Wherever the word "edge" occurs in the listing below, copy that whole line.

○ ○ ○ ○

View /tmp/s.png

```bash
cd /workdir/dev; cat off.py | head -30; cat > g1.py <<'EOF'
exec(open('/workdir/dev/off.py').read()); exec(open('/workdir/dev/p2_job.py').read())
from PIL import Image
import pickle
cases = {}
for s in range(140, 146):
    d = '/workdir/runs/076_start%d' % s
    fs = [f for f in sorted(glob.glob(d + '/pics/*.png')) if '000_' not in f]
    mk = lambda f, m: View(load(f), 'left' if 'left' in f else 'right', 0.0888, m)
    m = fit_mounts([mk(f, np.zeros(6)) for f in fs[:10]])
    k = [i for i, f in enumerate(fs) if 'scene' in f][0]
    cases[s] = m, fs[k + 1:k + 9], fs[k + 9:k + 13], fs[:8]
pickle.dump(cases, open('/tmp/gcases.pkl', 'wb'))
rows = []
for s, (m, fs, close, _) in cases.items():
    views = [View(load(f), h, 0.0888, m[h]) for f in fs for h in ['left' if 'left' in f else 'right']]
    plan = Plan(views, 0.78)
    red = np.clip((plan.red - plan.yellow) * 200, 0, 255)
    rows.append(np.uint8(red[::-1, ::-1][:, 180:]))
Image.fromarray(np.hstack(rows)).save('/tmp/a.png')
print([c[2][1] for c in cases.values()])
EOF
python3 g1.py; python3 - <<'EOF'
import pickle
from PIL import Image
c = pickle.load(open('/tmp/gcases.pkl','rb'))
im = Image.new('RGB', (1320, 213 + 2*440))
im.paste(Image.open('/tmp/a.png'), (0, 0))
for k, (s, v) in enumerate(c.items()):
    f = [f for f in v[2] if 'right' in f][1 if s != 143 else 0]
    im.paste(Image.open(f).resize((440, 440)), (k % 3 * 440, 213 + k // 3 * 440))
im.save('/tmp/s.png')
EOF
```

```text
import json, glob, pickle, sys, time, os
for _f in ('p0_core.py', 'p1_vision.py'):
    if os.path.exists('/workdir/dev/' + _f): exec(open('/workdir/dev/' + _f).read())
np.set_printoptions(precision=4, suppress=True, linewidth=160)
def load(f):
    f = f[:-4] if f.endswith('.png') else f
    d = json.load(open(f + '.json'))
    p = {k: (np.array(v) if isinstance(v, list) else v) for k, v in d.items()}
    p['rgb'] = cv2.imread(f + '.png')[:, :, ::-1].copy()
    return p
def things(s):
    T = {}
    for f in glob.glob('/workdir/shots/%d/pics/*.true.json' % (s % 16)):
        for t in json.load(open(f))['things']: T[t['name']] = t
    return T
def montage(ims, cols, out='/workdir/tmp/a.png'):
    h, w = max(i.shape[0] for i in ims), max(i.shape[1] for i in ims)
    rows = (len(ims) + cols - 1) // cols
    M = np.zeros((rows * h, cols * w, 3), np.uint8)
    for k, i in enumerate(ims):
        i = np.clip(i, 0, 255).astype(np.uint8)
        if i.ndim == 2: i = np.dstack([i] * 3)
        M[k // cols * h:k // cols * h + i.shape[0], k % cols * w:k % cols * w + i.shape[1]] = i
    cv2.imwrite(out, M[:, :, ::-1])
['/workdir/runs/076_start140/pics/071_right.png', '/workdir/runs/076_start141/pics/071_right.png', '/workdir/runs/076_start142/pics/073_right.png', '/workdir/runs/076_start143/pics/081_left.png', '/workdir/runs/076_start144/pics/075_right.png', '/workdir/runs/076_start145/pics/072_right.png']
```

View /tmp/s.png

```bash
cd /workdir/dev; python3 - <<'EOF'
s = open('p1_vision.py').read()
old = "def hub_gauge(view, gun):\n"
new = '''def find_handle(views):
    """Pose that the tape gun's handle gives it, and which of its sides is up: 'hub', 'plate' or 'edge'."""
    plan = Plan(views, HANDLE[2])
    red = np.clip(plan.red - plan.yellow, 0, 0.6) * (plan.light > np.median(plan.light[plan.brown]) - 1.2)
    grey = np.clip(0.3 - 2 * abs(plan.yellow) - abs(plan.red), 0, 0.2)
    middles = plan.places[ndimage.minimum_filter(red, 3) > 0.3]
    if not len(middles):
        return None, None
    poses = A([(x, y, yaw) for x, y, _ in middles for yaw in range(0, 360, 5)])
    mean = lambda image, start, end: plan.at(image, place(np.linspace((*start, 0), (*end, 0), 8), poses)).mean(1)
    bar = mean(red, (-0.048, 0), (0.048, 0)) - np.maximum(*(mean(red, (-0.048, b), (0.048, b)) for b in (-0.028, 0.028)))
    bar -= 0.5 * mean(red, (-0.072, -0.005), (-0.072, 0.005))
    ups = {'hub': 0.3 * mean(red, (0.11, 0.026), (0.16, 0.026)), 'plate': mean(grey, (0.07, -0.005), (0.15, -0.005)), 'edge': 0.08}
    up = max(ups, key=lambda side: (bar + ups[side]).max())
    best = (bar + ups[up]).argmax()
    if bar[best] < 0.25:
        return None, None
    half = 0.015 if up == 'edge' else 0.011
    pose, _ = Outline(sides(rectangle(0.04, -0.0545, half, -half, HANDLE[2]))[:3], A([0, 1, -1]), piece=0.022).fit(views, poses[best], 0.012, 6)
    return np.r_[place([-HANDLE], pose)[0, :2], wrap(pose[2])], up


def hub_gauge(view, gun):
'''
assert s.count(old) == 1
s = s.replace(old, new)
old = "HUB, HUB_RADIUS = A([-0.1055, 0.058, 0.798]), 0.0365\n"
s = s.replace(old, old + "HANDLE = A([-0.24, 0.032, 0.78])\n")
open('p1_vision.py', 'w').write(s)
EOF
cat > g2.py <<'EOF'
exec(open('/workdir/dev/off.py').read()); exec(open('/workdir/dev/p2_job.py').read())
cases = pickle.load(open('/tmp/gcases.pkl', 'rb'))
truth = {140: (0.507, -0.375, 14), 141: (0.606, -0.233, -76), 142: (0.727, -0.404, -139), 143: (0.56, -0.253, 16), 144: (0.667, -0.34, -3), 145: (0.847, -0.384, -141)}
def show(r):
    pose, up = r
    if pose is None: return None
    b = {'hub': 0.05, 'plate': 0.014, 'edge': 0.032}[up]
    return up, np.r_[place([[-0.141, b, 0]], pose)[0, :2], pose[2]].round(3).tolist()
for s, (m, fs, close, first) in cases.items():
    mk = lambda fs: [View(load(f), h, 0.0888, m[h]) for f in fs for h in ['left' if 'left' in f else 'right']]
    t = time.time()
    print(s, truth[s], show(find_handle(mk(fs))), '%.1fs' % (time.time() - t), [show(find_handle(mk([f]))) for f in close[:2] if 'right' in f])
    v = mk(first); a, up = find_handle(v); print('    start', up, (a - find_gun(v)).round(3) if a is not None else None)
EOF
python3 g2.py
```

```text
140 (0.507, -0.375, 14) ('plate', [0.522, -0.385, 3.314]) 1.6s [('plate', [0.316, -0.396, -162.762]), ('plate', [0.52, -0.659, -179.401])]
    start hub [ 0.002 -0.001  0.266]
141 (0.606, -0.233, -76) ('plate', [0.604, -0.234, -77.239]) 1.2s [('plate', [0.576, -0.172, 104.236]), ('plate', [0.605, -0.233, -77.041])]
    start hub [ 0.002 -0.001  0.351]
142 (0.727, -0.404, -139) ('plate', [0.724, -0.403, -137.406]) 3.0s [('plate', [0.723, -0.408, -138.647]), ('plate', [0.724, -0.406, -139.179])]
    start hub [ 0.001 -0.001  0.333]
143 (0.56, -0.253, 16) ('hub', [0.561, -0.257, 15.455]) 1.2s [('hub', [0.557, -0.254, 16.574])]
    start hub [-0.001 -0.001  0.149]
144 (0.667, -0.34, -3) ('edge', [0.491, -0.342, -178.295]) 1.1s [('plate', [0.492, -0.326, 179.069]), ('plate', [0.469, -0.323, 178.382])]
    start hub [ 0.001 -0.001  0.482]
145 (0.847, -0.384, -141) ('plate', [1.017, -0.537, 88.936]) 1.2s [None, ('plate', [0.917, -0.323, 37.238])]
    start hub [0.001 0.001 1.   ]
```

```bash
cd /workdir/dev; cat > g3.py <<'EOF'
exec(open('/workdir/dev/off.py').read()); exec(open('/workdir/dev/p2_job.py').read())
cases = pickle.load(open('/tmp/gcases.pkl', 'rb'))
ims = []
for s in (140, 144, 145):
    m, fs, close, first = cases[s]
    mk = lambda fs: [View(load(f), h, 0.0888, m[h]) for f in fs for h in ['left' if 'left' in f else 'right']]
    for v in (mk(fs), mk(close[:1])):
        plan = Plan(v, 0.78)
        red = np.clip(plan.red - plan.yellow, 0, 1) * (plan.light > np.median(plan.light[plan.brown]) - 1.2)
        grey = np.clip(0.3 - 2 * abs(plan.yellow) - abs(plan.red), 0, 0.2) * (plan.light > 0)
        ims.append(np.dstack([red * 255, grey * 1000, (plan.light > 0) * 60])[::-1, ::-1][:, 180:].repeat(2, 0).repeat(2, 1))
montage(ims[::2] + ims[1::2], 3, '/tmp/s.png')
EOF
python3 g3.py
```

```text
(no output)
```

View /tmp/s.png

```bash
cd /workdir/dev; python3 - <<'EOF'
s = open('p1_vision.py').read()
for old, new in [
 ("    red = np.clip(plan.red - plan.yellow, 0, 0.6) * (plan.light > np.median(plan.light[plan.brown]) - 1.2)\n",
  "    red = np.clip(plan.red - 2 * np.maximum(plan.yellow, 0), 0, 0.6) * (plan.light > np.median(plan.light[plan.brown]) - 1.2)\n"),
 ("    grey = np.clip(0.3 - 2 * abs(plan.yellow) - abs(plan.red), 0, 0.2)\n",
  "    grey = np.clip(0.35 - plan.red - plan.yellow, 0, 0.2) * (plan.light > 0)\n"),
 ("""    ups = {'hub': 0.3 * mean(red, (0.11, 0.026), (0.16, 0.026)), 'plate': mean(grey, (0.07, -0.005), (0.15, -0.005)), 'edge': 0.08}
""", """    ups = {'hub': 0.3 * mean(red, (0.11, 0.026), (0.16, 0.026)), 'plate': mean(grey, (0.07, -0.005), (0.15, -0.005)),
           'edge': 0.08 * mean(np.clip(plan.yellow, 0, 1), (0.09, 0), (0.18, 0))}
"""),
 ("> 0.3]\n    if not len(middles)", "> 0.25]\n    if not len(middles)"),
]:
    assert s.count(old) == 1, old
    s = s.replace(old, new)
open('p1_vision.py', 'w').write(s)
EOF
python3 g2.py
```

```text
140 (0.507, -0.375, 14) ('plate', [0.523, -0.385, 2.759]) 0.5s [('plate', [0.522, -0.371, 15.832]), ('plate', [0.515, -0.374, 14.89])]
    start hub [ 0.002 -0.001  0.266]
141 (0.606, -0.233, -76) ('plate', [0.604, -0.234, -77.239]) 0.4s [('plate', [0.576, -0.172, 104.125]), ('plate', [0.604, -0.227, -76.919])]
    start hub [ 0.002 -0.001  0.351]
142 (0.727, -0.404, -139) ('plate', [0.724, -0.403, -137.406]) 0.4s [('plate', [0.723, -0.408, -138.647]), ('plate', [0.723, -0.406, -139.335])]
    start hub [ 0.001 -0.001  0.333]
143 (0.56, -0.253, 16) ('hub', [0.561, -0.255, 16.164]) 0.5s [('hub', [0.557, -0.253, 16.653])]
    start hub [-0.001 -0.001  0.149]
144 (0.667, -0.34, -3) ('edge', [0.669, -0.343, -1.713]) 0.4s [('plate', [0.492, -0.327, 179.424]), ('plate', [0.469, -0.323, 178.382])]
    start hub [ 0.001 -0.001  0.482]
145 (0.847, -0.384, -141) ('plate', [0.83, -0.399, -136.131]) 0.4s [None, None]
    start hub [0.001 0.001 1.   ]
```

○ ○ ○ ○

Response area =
    """Pose that the tape gun's handle gives it, and which of its sides is up: 'hub', 'plate' or 'edge'."""
    ups = {'hub': 0.3 * mean(red, (0.11, 0.026), (0.16, 0.026)), 'plate': mean(grey, (0.07, -0.005), (0.15, -0.005)), 'edge': 0.08}
    half = 0.015 if up == 'edge' else 0.011
    b = {'hub': 0.05, 'plate': 0.014, 'edge': 0.032}[up]
144 (0.667, -0.34, -3) ('edge', [0.491, -0.342, -178.295]) 1.1s [('plate', [0.492, -0.326, 179.069]), ('plate', [0.469, -0.323, 178.382])]
 ("""    ups = {'hub': 0.3 * mean(red, (0.11, 0.026), (0.16, 0.026)), 'plate': mean(grey, (0.07, -0.005), (0.15, -0.005)), 'edge': 0.08}
           'edge': 0.08 * mean(np.clip(plan.yellow, 0, 1), (0.09, 0), (0.18, 0))}
144 (0.667, -0.34, -3) ('edge', [0.669, -0.343, -1.713]) 0.4s [('plate', [0.492, -0.327, 179.424]), ('plate', [0.469, -0.323, 178.382])]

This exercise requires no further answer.